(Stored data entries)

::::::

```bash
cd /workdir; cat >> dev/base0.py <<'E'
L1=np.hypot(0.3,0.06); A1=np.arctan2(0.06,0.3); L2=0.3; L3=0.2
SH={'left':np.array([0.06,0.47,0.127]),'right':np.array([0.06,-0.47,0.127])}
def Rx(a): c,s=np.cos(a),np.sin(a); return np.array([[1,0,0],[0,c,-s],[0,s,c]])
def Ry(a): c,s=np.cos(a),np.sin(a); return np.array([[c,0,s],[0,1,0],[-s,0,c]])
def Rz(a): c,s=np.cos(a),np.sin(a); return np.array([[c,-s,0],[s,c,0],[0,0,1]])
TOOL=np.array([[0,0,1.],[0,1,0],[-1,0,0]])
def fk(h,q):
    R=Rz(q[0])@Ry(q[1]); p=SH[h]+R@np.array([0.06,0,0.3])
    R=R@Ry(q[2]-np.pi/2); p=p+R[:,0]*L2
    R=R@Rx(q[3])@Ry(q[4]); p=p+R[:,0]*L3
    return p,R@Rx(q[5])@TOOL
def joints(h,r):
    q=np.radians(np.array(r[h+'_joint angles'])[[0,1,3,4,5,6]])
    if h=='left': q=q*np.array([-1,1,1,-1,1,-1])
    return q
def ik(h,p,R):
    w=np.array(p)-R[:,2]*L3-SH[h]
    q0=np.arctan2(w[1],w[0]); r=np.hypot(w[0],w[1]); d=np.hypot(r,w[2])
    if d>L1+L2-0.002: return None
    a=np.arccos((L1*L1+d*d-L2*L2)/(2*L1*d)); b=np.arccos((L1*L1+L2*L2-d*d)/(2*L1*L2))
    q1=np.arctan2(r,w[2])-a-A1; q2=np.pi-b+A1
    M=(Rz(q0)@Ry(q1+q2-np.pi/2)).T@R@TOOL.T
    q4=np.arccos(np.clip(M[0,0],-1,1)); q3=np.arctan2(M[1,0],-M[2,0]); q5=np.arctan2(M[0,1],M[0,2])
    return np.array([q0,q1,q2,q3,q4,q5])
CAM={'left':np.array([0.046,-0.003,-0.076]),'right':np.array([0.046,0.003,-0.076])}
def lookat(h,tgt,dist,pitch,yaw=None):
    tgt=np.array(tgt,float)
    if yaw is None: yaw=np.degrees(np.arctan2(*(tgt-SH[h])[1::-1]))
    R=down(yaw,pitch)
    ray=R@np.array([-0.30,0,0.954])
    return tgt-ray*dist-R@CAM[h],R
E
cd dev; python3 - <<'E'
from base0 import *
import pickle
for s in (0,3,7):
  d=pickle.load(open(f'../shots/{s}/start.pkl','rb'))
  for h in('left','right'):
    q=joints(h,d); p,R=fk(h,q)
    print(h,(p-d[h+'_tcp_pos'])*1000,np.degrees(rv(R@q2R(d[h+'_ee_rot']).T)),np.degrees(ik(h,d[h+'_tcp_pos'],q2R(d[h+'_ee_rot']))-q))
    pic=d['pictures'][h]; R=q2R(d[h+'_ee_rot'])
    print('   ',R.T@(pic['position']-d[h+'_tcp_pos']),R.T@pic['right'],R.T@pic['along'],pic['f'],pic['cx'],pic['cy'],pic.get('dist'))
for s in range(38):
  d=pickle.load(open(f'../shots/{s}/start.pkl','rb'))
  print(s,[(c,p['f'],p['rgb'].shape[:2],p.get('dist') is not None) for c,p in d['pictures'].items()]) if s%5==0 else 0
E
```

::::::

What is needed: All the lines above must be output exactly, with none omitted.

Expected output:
```bash
cd /workdir; cat >> dev/base0.py <<'E'
L1=np.hypot(0.3,0.06); A1=np.arctan2(0.06,0.3); L2=0.3; L3=0.2
SH={'left':np.array([0.06,0.47,0.127]),'right':np.array([0.06,-0.47,0.127])}
def Rx(a): c,s=np.cos(a),np.sin(a); return np.array([[1,0,0],[0,c,-s],[0,s,c]])
def Ry(a): c,s=np.cos(a),np.sin(a); return np.array([[c,0,s],[0,1,0],[-s,0,c]])
def Rz(a): c,s=np.cos(a),np.sin(a); return np.array([[c,-s,0],[s,c,0],[0,0,1]])
TOOL=np.array([[0,0,1.],[0,1,0],[-1,0,0]])
def fk(h,q):
    R=Rz(q[0])@Ry(q[1]); p=SH[h]+R@np.array([0.06,0,0.3])
    R=R@Ry(q[2]-np.pi/2); p=p+R[:,0]*L2
    R=R@Rx(q[3])@Ry(q[4]); p=p+R[:,0]*L3
    return p,R@Rx(q[5])@TOOL
def joints(h,r):
    q=np.radians(np.array(r[h+'_joint angles'])[[0,1,3,4,5,6]])
    if h=='left': q=q*np.array([-1,1,1,-1,1,-1])
    return q
def ik(h,p,R):
    w=np.array(p)-R[:,2]*L3-SH[h]
    q0=np.arctan2(w[1],w[0]); r=np.hypot(w[0],w[1]); d=np.hypot(r,w[2])
    if d>L1+L2-0.002: return None
    a=np.arccos((L1*L1+d*d-L2*L2)/(2*L1*d)); b=np.arccos((L1*L1+L2*L2-d*d)/(2*L1*L2))
    q1=np.arctan2(r,w[2])-a-A1; q2=np.pi-b+A1
    M=(Rz(q0)@Ry(q1+q2-np.pi/2)).T@R@TOOL.T
    q4=np.arccos(np.clip(M[0,0],-1,1)); q3=np.arctan2(M[1,0],-M[2,0]); q5=np.arctan2(M[0,1],M[0,2])
    return np.array([q0,q1,q2,q3,q4,q5])
CAM={'left':np.array([0.046,-0.003,-0.076]),'right':np.array([0.046,0.003,-0.076])}
def lookat(h,tgt,dist,pitch,yaw=None):
    tgt=np.array(tgt,float)
    if yaw is None: yaw=np.degrees(np.arctan2(*(tgt-SH[h])[1::-1]))
    R=down(yaw,pitch)
    ray=R@np.array([-0.30,0,0.954])
    return tgt-ray*dist-R@CAM[h],R
E
cd dev; python3 - <<'E'
from base0 import *
import pickle
for s in (0,3,7):
  d=pickle.load(open(f'../shots/{s}/start.pkl','rb'))
  for h in('left','right'):
    q=joints(h,d); p,R=fk(h,q)
    print(h,(p-d[h+'_tcp_pos'])*1000,np.degrees(rv(R@q2R(d[h+'_ee_rot']).T)),np.degrees(ik(h,d[h+'_tcp_pos'],q2R(d[h+'_ee_rot']))-q))
    pic=d['pictures'][h]; R=q2R(d[h+'_ee_rot'])
    print('   ',R.T@(pic['position']-d[h+'_tcp_pos']),R.T@pic['right'],R.T@pic['along'],pic['f'],pic['cx'],pic['cy'],pic.get('dist'))
for s in range(38):
  d=pickle.load(open(f'../shots/{s}/start.pkl','rb'))
  print(s,[(c,p['f'],p['rgb'].shape[:2],p.get('dist') is not None) for c,p in d['pictures'].items()]) if s%5==0 else 0
E
```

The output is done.